Despite facing its fair share of challenges over the past couples of years, TransCanada Corporation (TSX:TRP)(NYSE:TRP) continues to report pretty solid results. During the first quarter, for example, the company reported a 6% increase in profitability.
That said, the company isn’t simply content with the status quo, which was clear from comments made by CEO Russ Girling on the company’s first-quarter conference call. Here’s what he wanted to make sure investors know about the company’s future plans.
Girling started by saying,
Looking forward, our priorities remain straightforward. First of all, we will operate our existing assets safely, maximizing the utilization and continuing to deliver stable and growing cash flows.
The foundation of TransCanada’s future plans is to operate its assets well, which means to not only operate safely, but to maximize the value it can capture from these assets by looking for opportunities to fill up its capacity. The company’s ability to do this will provide a solid foundation for its dividend over the long term.
Close the deal
Next up, Girling said,
Second, we will close the $30 billion Columbia Pipeline Group Inc. (NYSE: CPGX) acquisition and complete our asset sales.
TransCanada is in the middle of acquiring U.S.-based Columbia Pipeline group in a somewhat complex transaction. Instead of offering cash and stock to Columbia, it offered all cash, which meant it needed to get creative to source that cash given the sheer size of that deal.
It’s off to a strong start after completing the largest share sale in Canada, raising $4.42 billion.

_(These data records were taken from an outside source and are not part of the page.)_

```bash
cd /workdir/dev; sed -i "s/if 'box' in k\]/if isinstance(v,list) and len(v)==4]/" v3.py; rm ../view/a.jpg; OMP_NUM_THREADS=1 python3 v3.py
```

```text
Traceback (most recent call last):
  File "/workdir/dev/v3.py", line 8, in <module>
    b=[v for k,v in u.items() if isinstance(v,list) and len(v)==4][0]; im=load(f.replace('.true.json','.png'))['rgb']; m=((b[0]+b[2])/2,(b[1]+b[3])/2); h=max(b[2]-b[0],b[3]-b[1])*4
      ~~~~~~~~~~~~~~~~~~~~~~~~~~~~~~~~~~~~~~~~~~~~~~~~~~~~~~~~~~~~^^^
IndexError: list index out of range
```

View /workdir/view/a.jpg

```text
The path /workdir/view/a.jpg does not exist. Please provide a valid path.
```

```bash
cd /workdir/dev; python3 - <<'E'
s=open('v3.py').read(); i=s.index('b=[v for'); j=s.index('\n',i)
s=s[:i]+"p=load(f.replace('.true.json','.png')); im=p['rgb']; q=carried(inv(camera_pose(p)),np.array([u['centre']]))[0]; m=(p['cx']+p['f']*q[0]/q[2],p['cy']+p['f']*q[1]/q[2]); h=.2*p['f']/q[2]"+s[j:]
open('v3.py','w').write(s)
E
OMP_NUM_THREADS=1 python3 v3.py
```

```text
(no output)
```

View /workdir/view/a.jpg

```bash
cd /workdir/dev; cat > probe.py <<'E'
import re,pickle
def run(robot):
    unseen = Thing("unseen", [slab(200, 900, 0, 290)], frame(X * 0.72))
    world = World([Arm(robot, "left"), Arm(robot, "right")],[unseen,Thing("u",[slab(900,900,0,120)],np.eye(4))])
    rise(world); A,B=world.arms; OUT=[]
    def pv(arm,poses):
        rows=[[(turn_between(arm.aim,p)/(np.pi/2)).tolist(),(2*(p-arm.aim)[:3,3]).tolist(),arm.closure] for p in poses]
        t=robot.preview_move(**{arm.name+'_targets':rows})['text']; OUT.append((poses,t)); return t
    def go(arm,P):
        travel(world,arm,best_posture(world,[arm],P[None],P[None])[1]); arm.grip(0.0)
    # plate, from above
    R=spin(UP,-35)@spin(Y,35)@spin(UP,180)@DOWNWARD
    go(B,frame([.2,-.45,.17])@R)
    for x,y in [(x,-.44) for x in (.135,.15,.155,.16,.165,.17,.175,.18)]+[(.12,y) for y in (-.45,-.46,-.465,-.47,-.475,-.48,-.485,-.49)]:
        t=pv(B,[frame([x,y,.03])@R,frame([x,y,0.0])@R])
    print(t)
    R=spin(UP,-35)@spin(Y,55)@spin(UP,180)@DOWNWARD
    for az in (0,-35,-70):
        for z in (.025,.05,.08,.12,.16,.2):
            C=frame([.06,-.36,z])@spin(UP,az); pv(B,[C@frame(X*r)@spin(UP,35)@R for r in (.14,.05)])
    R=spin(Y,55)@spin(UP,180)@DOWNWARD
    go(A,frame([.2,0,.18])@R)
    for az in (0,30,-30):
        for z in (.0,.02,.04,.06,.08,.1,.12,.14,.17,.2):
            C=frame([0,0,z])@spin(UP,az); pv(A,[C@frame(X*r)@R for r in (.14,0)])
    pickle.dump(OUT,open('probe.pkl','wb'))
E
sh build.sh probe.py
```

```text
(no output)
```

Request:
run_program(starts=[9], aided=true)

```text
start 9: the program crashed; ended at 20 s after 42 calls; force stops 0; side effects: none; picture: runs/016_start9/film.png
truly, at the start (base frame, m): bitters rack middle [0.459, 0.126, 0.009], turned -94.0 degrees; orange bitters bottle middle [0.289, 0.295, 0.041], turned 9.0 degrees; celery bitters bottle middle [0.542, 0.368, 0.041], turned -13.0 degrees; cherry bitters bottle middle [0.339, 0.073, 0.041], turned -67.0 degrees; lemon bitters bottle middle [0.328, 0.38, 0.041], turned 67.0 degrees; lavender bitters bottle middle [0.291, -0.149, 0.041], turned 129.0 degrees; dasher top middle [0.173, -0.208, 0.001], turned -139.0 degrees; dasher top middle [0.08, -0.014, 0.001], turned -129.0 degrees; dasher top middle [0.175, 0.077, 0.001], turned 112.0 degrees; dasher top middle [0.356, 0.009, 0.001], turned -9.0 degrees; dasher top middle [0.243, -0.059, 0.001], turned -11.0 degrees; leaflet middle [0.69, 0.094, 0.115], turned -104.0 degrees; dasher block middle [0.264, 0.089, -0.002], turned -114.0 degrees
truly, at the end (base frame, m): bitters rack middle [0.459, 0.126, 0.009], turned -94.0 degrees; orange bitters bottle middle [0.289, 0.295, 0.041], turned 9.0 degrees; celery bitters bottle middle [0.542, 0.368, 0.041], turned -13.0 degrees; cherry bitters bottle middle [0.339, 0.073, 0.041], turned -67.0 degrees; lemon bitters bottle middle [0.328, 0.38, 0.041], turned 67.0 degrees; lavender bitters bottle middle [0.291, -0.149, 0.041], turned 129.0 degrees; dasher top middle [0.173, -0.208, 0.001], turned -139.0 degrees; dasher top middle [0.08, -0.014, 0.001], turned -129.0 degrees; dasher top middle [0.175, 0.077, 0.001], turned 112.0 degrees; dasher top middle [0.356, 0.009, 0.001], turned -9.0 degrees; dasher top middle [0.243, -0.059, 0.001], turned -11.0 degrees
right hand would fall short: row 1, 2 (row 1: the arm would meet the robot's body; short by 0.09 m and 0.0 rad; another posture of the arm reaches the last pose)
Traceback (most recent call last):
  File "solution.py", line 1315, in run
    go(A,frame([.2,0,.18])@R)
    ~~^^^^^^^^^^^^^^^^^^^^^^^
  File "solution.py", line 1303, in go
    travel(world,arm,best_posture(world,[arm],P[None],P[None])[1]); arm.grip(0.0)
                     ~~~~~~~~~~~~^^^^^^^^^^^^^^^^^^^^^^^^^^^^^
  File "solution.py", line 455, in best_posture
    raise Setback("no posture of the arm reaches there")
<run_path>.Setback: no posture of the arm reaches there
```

However, it still needs to complete the sale of its Mexican pipeline joint venture as well as the sale of its U.S. power assets to supply it with the cash it needs to close this deal.
Complete building its pipeline
Girling continued by saying,
Third, we will bring our pro forma combined $24 billion of near-term projects through the approval process, construction and into operation.
One of the big draws of Columbia Pipeline is its large pipeline of growth projects; the company is currently advancing $7.3 billion of commercially secured projects. Those projects bring the combined company’s project backlog up to $24 billion. These are projects that TransCanada wants to make sure it completes on time and on budget, so it can capture the value these projects are intended to create.
Move forward with the next wave
Next, Girling noted,
Fourth, we will advance our $45 billion portfolio of long-term projects.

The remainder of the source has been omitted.